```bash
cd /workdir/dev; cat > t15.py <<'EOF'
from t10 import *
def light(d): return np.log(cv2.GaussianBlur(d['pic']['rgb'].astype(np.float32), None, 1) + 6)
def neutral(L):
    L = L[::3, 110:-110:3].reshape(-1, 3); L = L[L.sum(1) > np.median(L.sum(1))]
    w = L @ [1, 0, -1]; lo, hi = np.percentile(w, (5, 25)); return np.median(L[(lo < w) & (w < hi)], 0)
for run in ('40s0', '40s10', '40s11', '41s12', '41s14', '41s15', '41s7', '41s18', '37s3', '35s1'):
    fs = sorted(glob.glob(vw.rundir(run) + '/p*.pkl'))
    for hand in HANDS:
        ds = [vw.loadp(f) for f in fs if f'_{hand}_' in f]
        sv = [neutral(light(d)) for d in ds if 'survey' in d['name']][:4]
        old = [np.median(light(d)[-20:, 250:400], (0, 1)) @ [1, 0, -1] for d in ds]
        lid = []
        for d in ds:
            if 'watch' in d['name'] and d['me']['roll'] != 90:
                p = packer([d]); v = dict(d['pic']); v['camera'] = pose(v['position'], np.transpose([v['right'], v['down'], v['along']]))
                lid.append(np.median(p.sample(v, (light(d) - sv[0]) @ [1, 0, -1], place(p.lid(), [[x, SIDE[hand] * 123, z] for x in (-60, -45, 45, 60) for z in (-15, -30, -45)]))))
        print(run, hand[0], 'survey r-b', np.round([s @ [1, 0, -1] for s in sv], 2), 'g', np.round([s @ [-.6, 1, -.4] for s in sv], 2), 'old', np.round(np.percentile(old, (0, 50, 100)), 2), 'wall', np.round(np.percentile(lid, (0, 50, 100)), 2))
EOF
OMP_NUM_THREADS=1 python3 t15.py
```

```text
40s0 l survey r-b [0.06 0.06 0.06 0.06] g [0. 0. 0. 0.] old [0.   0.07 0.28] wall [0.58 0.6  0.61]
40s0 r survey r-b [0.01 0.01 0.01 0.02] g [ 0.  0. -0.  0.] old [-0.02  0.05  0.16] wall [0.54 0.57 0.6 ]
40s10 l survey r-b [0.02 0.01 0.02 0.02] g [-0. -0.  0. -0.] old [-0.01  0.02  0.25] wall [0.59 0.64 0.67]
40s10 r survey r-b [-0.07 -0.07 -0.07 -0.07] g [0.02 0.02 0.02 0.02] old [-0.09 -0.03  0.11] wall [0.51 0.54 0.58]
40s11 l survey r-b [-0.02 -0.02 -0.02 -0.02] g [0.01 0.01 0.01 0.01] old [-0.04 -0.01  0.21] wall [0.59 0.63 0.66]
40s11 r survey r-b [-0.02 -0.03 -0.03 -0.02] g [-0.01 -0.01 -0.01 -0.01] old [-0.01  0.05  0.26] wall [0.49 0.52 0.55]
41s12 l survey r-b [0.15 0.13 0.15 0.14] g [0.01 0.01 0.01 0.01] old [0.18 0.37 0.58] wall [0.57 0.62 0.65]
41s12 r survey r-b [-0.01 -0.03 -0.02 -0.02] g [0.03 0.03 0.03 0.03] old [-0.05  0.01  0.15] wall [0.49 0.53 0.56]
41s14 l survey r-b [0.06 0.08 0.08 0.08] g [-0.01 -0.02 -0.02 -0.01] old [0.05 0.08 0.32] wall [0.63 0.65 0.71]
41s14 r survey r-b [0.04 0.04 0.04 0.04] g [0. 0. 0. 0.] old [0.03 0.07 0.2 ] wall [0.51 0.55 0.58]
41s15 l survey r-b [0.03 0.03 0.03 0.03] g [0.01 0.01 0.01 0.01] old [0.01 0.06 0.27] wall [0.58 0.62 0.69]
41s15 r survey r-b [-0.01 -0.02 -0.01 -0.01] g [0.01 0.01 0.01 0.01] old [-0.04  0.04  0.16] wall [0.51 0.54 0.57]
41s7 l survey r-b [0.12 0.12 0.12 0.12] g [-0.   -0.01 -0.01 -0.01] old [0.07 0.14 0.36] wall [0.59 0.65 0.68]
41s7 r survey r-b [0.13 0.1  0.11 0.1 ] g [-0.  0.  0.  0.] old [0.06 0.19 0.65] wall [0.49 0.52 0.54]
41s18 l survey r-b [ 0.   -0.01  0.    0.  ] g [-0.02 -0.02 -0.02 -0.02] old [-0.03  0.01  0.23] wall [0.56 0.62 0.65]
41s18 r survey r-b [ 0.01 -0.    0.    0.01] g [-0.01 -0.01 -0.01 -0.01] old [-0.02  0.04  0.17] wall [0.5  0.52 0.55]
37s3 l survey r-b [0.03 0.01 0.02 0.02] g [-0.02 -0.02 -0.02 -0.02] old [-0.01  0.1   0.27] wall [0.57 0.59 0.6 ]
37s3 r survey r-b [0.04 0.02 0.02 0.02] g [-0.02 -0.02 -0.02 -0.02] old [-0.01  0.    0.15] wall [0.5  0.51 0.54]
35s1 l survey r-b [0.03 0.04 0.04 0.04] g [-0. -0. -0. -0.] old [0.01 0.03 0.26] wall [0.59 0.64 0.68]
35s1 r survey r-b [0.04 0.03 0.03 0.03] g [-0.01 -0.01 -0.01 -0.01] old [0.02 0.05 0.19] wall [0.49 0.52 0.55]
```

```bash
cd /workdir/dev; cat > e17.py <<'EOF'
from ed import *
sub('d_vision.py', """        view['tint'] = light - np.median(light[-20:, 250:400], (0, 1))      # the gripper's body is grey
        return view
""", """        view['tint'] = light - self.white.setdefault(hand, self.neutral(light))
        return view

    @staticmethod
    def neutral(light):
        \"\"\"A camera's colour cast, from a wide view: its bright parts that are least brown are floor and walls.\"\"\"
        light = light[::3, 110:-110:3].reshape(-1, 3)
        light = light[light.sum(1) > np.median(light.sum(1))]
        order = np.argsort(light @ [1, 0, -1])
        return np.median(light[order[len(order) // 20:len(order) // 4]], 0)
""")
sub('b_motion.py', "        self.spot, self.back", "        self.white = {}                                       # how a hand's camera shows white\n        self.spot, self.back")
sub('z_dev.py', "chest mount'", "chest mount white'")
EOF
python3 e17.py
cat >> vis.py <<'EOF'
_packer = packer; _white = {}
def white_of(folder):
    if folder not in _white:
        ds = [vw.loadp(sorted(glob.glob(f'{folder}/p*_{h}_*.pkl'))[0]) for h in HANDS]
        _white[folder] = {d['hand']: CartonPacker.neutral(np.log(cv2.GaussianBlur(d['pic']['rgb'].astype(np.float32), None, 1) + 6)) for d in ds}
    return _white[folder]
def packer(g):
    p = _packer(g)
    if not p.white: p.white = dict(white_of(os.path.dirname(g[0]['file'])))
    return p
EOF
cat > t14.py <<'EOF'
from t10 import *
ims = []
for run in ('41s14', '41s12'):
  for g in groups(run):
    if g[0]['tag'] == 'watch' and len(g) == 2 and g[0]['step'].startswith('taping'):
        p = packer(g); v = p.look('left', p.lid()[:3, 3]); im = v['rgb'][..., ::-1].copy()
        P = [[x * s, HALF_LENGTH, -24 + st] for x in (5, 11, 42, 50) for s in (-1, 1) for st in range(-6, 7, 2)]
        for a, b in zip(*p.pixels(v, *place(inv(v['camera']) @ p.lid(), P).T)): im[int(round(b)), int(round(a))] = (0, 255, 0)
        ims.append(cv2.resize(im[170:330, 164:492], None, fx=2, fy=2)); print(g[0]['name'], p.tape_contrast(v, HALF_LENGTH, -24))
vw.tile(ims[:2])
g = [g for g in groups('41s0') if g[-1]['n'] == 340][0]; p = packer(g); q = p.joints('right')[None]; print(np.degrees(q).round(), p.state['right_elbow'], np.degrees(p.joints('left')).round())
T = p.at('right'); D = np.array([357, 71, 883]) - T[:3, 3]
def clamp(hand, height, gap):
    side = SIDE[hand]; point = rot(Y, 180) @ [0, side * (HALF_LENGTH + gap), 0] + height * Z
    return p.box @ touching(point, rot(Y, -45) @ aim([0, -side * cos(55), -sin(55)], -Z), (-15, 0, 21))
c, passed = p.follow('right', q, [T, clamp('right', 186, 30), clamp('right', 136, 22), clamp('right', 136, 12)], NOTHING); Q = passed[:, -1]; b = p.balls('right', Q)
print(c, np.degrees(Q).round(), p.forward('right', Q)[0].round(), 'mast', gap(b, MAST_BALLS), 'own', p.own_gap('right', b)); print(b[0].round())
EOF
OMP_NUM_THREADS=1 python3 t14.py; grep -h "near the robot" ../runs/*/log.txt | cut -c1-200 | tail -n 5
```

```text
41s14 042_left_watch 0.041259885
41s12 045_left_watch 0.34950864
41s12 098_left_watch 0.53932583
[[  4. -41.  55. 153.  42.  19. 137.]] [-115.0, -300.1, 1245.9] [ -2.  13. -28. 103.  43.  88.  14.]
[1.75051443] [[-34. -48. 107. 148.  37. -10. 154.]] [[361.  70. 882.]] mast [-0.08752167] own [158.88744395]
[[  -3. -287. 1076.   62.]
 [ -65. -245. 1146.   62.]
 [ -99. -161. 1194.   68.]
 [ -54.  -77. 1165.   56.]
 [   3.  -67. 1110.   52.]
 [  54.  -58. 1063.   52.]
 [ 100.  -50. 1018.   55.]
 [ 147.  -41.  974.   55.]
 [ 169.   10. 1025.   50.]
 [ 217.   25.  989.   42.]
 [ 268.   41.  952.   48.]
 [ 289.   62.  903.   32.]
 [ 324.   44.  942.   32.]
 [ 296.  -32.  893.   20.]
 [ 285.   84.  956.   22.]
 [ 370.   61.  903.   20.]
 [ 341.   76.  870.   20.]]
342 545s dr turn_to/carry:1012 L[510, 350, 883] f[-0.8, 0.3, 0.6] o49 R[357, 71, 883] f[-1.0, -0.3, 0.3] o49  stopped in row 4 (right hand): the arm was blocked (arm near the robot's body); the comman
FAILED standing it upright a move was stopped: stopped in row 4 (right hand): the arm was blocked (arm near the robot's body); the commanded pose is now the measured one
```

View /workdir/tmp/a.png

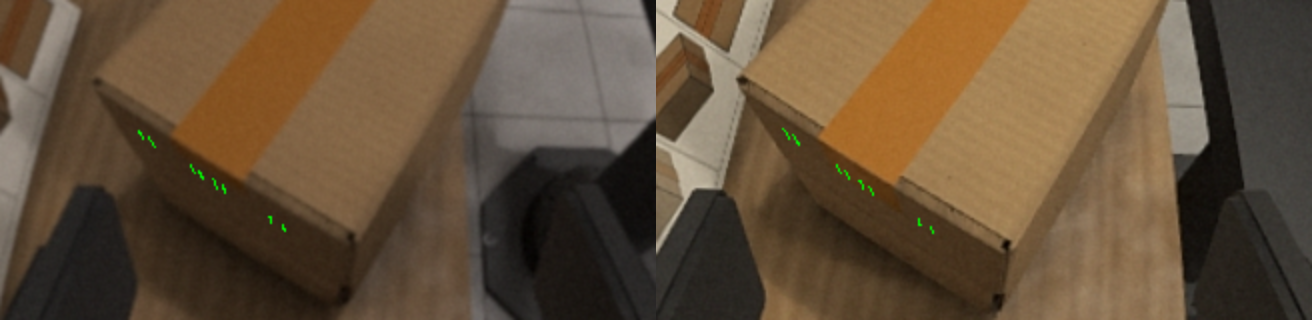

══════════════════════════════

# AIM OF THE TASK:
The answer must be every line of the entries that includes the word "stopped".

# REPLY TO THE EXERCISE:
342 545s dr turn_to/carry:1012 L[510, 350, 883] f[-0.8, 0.3, 0.6] o49 R[357, 71, 883] f[-1.0, -0.3, 0.3] o49  stopped in row 4 (right hand): the arm was blocked (arm near the robot's body); the comman
FAILED standing it upright a move was stopped: stopped in row 4 (right hand): the arm was blocked (arm near the robot's body); the commanded pose is now the measured one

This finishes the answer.